The Shakahola Massacre: Hundreds of cult followers starved themselves in hopes of seeing Jesus

Ann Mumbosa // Religion // EEW Magazine Online

Paul Nthenge Mackenzie, a cult leader, is accused of deceiving hundreds, causing them to commit suicide by starvation in order to see Jesus. (EEW Magazine)

Beware of false prophets.

More than 200 people have lost their lives by following a cult leader who told them to starve themselves to see Jesus. The result is the Shakahola Massacre.

In southeastern Kenya, the senseless annihilation of families is being linked to the deceptive End Times preaching of pastor Paul Nthenge Mackenzie who convinced the gullible to abandon their homes and take up residence in the Shakahola Forest.

Officials reported the unbearable stench of mass graves. (Credit: EPA)

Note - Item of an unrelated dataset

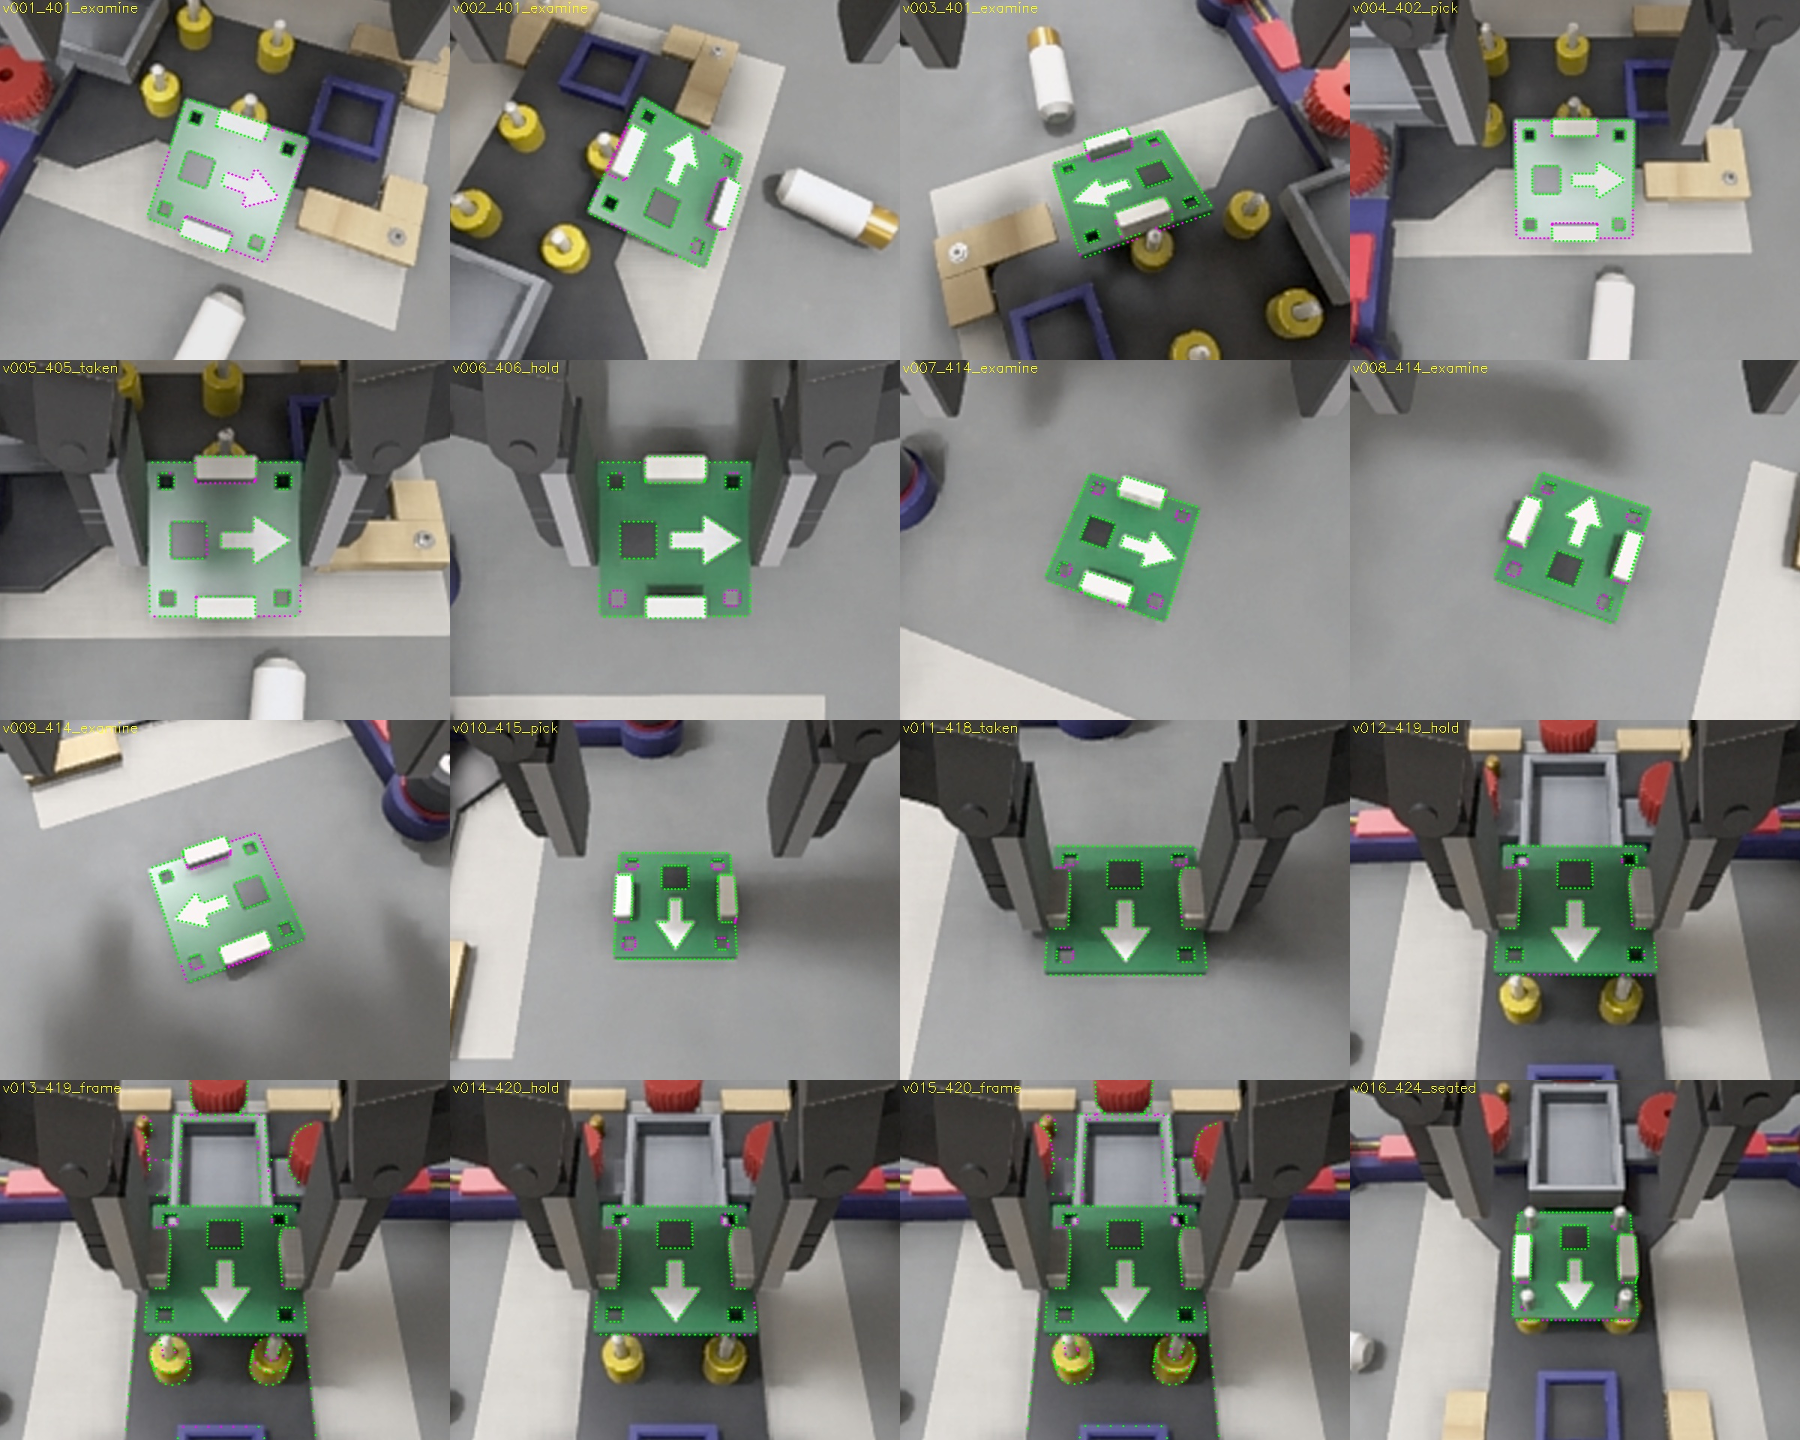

Mackenzie, a former taxi driver turned televangelist, preached that the world was about to end and claimed Shakahola to be the perfect evangelical Christian sanctuary to escape the rapidly approaching apocalypse.

But it was anything but safe.

The 800-acre wasteland is now a crime scene full of the shallow graves holding the remains of once vibrant men, women, and children desperately wanting to see Jesus face to face.

Mackenzie, 50, who was arrested in April, set free and then rearrested, denies that he ever ordered his followers to starve. He maintains that he merely preached about the End Times prophesied in the Book of Revelation, but officials are investigating him over accusations of murder, terrorism and other crimes.

According to a New York Times report, the government’s chief pathologists concluded that starvation caused many deaths, but not all of them. Some of the bodies showed signs of death by asphyxiation, strangulation or bludgeoning, and some had organs removed.

Currently, hundreds of cult followers are still unaccounted for and are believed to lay dead in undiscovered graves.

Since widespread news of the massacre broke, people have been asking, how could this happen in Kenya, among Africa’s most modern and stable nations? In search of answers, some are pointing the finger at the Kenyan Constitution’s enshrinement of religious freedom, arguing that it makes it easy for evangelical churches run by independent preachers with no oversight to lead the unsuspecting astray.

Victor Kaudo, an activist in Malindi who visited Shakahola in March said, “I wanted these starving people to survive, but they wanted to die and meet Jesus. What do we do? Does freedom of worship supersede the right to life?”

Kenya’s president, William Ruto, a staunch believer whose wife is an evangelical preacher, has advocated for religious freedom. But this latest tragic occurrence pushed even him to ponder ways of regulating Kenya’s chaos-filled faith sector. Otherwise, more men like Mackenzie may wield undue influence and take advantage of those easily manipulated.

Mackenzie’s switchover from taxi driver to cult leader with his own television channel began in 2002. He preached in a stone courtyard belonging to Ruth Kahindi—a woman who met the preacher at a nearby Baptist church. The two connected and clicked, so Kahindi invited Mackinzie to preach at her house.

The home-based church became known as Good News International and was “normal” at the onset, said Kahindi’s daughter, Naomi. Mackenzie preached salvation through faith in Christ alone and touted the Bible as the ultimate spiritual authority, which his standard evangelical teaching. But in 2008, after Kahindi and Mackenzie parted ways, his preaching turned more extreme and apocalyptic.

Mackenzie is said to have cast himself as a Christ-like figure and lived in a section he called Galilee—an area of Palestine where Jesus lived most of his life. Then Mackenzie shared his diabolical plan for mass suicide through starvation which was designed to claim the lives of children first.

“People are very angry and blame Mackenzie, but I blame the government,” said Damaris Muteti, an itinerant preacher and member of a different evangelical church. “Mackenzie is a good man, but the devil used him.”

Elizabeth Syombua, whose brother is starving in the wilderness after falling into Mackenzie’s deceptive trap said, “You get addicted to what he says. He is like an evil spirt with this strange power to lure people into his trap.”